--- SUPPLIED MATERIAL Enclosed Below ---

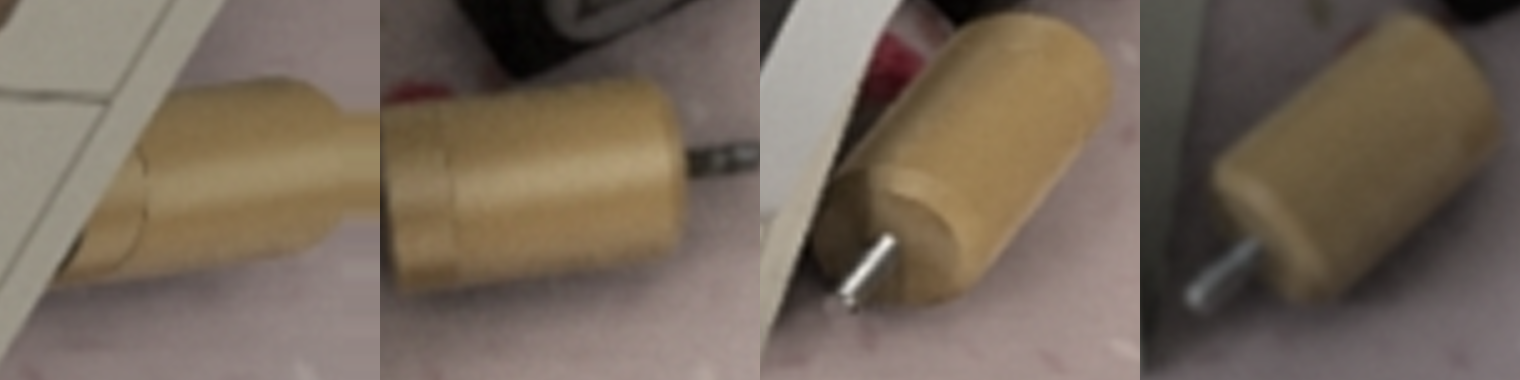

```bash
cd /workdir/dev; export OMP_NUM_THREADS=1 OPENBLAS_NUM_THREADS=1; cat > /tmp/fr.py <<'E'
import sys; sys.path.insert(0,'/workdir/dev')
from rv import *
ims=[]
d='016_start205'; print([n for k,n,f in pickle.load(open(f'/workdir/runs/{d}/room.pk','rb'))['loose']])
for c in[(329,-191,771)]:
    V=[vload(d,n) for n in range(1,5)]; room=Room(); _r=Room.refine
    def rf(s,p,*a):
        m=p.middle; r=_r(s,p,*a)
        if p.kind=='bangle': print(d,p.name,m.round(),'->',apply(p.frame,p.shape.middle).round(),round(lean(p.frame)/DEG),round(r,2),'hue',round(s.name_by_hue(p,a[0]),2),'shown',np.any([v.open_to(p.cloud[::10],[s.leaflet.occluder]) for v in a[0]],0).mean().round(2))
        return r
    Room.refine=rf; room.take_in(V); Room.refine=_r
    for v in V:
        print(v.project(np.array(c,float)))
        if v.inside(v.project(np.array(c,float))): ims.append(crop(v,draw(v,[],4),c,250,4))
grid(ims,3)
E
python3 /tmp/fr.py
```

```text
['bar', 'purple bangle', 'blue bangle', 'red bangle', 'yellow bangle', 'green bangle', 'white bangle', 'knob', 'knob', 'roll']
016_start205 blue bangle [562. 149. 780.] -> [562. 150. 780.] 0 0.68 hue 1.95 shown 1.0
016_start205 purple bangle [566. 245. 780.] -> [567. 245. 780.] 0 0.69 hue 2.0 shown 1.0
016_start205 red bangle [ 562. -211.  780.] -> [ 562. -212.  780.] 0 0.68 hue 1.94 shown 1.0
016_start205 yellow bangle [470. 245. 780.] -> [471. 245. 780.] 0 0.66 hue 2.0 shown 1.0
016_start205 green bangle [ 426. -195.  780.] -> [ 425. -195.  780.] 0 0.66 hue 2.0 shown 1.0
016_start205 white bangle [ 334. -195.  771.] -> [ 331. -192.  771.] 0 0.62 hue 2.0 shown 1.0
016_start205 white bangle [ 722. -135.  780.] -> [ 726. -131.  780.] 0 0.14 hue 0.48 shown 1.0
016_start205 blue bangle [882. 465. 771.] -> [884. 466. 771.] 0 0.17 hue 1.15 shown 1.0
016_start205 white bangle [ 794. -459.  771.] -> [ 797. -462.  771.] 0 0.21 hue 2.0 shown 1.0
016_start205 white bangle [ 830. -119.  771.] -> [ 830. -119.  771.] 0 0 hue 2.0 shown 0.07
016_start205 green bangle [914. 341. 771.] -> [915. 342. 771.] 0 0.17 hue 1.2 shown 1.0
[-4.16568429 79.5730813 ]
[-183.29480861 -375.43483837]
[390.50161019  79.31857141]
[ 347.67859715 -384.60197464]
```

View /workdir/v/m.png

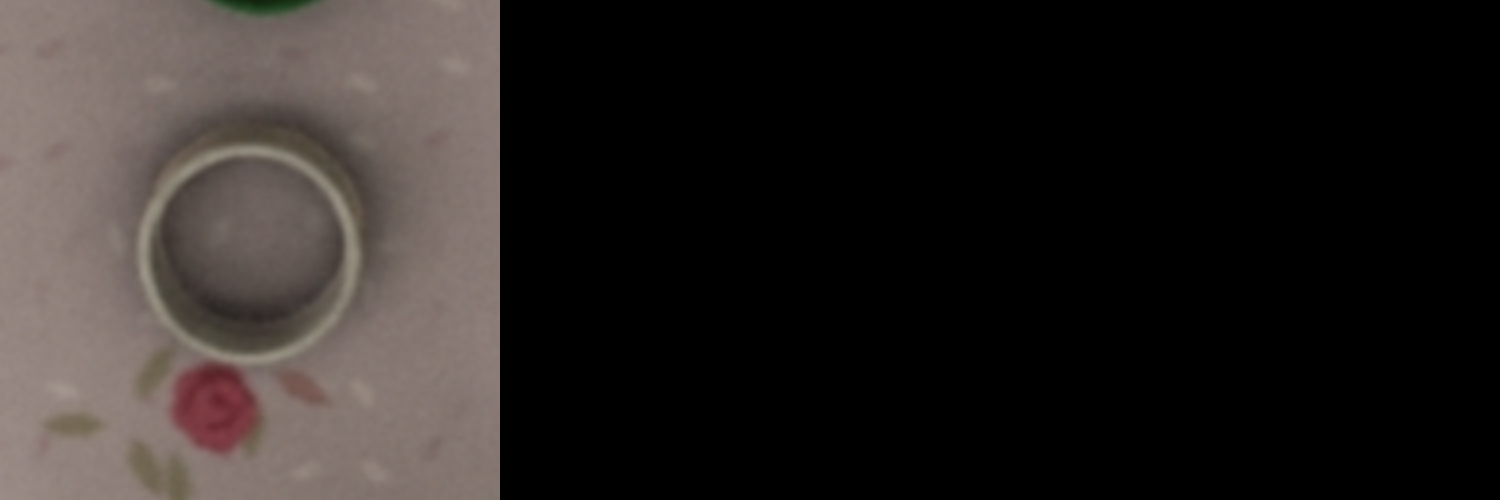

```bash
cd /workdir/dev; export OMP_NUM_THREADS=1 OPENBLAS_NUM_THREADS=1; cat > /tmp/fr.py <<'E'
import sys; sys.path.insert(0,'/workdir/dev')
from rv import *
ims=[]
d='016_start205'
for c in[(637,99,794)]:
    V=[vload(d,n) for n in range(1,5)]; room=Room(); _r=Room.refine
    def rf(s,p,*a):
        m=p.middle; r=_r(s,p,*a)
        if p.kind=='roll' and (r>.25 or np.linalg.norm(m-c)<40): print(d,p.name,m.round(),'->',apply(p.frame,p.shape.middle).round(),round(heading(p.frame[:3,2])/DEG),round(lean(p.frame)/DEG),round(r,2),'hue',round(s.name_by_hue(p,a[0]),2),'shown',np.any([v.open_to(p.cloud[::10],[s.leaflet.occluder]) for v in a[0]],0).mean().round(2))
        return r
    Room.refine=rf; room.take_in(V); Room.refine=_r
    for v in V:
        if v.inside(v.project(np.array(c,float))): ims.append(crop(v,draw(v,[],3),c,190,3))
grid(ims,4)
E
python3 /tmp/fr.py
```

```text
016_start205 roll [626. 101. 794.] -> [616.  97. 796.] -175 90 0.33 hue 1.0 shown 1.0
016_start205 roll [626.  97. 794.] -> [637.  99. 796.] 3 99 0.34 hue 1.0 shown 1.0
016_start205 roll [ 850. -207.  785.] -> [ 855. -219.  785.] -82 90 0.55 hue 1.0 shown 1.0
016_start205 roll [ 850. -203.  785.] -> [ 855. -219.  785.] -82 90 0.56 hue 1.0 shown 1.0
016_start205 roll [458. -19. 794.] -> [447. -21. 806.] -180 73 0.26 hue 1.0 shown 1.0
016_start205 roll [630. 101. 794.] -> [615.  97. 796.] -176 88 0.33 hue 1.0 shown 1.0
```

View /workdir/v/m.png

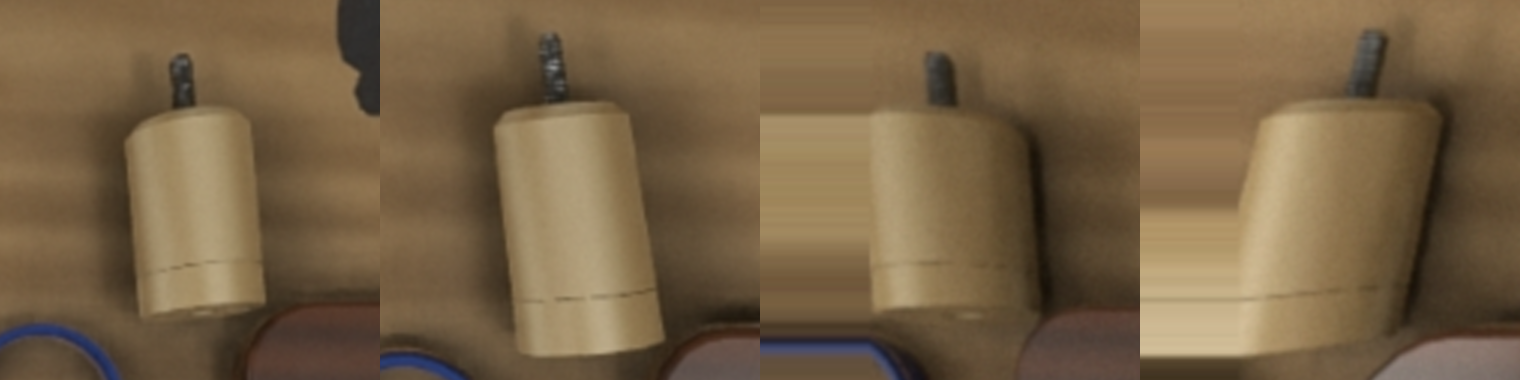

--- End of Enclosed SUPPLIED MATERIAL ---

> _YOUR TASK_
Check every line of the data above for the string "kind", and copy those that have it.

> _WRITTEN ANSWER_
        if p.kind=='bangle': print(d,p.name,m.round(),'->',apply(p.frame,p.shape.middle).round(),round(lean(p.frame)/DEG),round(r,2),'hue',round(s.name_by_hue(p,a[0]),2),'shown',np.any([v.open_to(p.cloud[::10],[s.leaflet.occluder]) for v in a[0]],0).mean().round(2))
        if p.kind=='roll' and (r>.25 or np.linalg.norm(m-c)<40): print(d,p.name,m.round(),'->',apply(p.frame,p.shape.middle).round(),round(heading(p.frame[:3,2])/DEG),round(lean(p.frame)/DEG),round(r,2),'hue',round(s.name_by_hue(p,a[0]),2),'shown',np.any([v.open_to(p.cloud[::10],[s.leaflet.occluder]) for v in a[0]],0).mean().round(2))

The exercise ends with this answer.